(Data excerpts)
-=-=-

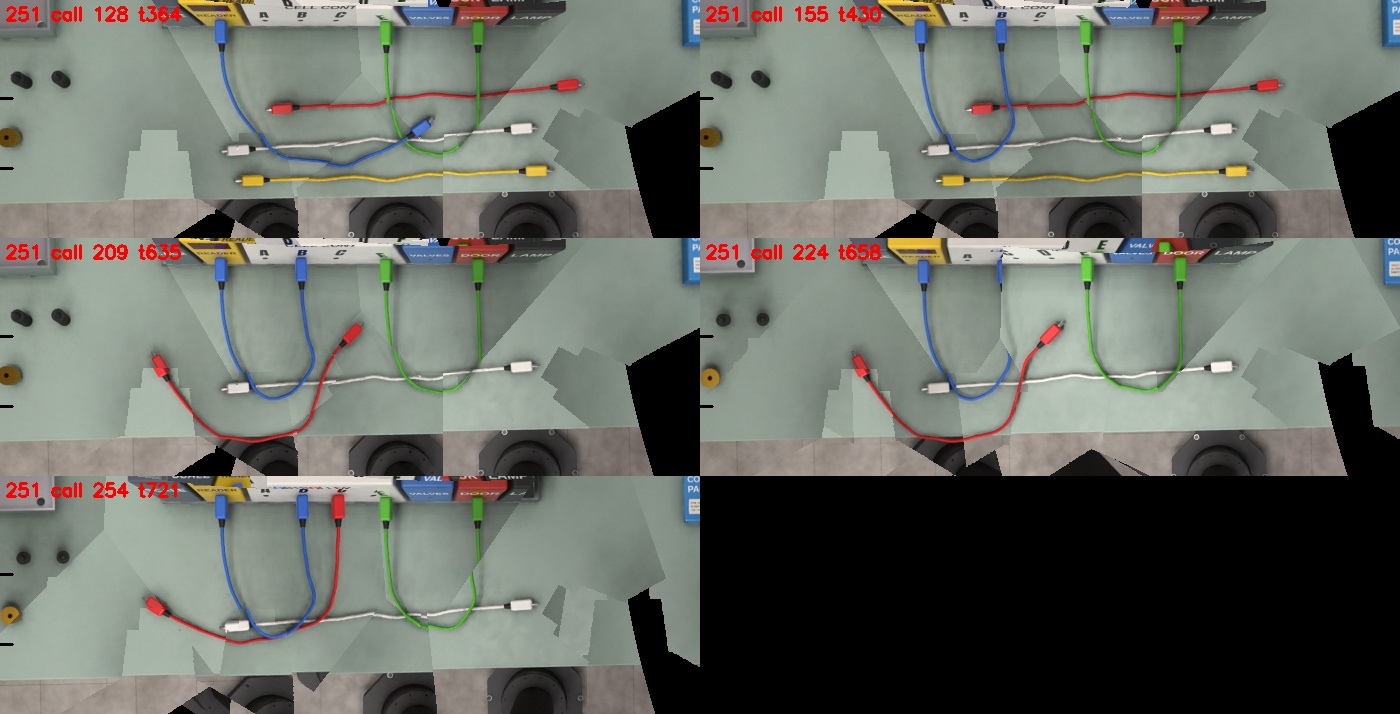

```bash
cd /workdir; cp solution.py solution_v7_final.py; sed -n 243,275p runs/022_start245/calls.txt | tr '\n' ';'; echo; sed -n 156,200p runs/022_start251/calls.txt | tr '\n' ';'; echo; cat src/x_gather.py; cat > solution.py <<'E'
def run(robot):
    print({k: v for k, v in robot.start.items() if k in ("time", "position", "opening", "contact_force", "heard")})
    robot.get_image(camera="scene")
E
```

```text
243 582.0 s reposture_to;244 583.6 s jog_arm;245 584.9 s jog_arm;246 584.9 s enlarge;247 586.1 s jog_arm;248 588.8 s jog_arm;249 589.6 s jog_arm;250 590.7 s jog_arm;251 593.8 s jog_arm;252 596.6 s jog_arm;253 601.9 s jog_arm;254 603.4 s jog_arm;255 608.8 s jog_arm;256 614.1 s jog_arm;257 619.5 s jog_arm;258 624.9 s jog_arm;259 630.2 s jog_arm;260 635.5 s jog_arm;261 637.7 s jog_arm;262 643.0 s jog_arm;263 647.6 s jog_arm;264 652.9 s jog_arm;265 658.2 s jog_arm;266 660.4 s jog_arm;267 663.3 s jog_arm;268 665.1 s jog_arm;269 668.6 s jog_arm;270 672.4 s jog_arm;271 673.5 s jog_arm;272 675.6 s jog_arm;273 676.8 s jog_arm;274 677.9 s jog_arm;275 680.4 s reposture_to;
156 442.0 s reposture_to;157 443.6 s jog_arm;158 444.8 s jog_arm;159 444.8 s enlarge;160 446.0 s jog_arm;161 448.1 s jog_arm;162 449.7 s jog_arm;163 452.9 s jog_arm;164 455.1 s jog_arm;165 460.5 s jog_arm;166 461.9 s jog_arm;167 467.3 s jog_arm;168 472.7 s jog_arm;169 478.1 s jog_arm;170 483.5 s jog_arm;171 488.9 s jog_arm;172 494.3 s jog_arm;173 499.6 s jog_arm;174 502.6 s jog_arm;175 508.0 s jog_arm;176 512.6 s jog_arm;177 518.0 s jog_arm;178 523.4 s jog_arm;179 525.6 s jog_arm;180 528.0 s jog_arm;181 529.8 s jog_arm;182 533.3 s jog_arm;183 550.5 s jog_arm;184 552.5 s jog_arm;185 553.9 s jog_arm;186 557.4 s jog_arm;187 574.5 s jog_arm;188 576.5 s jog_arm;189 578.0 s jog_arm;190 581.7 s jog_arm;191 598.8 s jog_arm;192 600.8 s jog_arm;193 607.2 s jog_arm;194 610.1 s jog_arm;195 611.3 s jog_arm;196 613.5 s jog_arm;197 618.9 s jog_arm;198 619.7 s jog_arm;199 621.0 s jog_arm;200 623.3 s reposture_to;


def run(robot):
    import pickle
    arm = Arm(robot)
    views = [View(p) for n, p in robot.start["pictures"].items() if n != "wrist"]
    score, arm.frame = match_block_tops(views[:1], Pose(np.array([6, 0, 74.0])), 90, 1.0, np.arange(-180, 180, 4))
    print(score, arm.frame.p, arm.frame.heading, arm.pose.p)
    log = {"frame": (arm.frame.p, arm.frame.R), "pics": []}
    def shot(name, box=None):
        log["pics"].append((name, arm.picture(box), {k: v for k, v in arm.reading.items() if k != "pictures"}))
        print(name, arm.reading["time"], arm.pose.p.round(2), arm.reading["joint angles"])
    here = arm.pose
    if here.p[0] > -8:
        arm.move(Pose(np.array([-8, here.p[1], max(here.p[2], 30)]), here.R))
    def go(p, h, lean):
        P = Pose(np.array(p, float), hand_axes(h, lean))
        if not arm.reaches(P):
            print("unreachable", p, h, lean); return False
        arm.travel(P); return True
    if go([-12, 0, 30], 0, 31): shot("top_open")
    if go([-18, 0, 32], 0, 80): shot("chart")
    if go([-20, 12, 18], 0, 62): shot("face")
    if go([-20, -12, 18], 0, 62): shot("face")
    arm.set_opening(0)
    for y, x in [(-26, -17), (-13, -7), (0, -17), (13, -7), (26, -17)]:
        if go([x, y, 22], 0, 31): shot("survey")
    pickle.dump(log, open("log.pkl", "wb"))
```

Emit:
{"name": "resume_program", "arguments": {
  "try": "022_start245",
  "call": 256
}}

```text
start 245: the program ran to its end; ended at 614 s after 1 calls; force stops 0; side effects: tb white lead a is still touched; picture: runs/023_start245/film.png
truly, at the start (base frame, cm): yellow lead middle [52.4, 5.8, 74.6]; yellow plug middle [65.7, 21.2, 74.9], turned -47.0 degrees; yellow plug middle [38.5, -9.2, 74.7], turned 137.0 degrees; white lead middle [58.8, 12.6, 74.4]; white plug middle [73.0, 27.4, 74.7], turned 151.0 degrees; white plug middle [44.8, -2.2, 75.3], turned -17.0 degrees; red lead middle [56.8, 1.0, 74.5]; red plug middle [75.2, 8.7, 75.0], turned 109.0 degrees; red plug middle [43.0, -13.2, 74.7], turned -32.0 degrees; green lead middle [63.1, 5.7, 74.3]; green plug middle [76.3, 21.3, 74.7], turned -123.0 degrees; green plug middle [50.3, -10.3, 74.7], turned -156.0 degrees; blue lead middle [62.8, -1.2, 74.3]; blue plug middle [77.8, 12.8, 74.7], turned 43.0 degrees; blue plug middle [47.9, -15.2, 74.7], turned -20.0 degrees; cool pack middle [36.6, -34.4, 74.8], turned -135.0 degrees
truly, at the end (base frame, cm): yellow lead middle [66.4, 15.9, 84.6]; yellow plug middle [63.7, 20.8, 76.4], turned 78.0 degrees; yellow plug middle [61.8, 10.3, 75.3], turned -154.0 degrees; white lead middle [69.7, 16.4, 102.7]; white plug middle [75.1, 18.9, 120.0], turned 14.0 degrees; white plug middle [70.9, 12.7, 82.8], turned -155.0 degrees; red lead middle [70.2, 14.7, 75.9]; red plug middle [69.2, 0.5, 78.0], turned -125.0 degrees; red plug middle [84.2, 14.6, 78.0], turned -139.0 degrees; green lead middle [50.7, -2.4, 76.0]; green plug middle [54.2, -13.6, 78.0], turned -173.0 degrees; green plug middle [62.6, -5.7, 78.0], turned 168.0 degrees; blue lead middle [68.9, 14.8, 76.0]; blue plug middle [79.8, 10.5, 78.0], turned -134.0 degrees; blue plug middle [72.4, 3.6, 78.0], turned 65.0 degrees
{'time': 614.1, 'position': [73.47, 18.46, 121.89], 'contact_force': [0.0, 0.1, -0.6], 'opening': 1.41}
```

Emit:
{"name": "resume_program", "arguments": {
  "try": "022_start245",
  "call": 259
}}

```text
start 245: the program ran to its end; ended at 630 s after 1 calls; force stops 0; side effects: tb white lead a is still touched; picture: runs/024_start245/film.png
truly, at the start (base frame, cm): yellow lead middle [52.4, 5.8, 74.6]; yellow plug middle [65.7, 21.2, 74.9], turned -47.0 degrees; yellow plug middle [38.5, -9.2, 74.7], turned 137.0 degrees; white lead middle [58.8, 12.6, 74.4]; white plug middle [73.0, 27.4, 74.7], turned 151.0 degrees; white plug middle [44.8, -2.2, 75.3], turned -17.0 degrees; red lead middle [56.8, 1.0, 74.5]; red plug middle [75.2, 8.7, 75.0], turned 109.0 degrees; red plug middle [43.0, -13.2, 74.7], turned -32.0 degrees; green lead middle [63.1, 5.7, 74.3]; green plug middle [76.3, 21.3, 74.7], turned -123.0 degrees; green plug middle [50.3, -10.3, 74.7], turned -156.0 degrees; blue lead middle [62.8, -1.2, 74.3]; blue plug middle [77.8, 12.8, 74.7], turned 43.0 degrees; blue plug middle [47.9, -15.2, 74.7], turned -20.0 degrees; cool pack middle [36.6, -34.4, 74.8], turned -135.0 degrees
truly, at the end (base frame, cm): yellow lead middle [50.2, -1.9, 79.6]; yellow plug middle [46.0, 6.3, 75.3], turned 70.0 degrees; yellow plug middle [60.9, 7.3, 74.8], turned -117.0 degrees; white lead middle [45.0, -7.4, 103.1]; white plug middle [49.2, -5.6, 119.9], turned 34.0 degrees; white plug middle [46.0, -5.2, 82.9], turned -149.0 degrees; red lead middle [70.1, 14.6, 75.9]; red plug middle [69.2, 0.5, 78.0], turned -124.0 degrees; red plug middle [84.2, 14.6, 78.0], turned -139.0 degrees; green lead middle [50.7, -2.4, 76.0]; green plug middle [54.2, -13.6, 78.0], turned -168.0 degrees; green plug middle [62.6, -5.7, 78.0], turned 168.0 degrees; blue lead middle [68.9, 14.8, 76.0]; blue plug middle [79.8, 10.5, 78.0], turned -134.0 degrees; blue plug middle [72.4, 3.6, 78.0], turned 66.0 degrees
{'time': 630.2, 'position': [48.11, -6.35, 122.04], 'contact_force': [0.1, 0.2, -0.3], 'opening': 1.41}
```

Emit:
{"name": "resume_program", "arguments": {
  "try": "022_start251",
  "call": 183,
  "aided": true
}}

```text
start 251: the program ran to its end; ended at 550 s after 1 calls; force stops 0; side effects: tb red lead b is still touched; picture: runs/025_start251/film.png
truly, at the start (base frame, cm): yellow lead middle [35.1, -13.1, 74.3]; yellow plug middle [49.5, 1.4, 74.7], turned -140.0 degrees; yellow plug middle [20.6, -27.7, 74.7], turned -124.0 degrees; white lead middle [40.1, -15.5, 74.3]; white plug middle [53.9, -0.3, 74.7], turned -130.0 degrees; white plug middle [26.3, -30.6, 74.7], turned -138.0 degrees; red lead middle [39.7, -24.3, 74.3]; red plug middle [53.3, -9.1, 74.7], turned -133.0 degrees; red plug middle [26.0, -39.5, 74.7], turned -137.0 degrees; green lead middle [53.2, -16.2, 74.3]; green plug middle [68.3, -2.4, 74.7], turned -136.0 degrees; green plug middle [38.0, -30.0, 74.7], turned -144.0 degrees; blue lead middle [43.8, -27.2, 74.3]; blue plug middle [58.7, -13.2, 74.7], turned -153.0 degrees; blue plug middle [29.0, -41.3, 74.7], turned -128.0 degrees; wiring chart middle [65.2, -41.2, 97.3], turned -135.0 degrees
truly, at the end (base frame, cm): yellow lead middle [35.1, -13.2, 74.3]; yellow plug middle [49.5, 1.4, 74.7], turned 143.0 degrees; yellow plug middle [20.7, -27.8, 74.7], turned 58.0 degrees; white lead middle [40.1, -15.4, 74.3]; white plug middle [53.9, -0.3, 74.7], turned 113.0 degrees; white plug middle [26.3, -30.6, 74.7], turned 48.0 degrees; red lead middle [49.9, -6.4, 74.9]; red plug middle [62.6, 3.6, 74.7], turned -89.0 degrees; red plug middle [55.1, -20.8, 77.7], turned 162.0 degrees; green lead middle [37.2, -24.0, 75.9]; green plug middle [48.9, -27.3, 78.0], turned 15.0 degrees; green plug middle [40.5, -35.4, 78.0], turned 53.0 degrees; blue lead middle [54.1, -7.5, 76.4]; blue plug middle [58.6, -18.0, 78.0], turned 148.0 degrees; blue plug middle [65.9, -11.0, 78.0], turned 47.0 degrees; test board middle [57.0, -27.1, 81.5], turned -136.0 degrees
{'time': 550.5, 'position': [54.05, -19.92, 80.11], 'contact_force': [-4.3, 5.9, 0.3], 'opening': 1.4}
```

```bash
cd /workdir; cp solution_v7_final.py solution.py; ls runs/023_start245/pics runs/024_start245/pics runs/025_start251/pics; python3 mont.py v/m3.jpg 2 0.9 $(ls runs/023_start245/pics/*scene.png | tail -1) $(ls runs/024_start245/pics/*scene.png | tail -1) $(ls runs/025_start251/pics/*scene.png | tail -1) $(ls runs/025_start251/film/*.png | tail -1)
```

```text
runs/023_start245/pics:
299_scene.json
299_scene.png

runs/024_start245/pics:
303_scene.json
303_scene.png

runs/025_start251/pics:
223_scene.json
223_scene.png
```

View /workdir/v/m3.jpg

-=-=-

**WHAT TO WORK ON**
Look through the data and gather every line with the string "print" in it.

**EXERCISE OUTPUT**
    print({k: v for k, v in robot.start.items() if k in ("time", "position", "opening", "contact_force", "heard")})
    print(score, arm.frame.p, arm.frame.heading, arm.pose.p)
        print(name, arm.reading["time"], arm.pose.p.round(2), arm.reading["joint angles"])
            print("unreachable", p, h, lean); return False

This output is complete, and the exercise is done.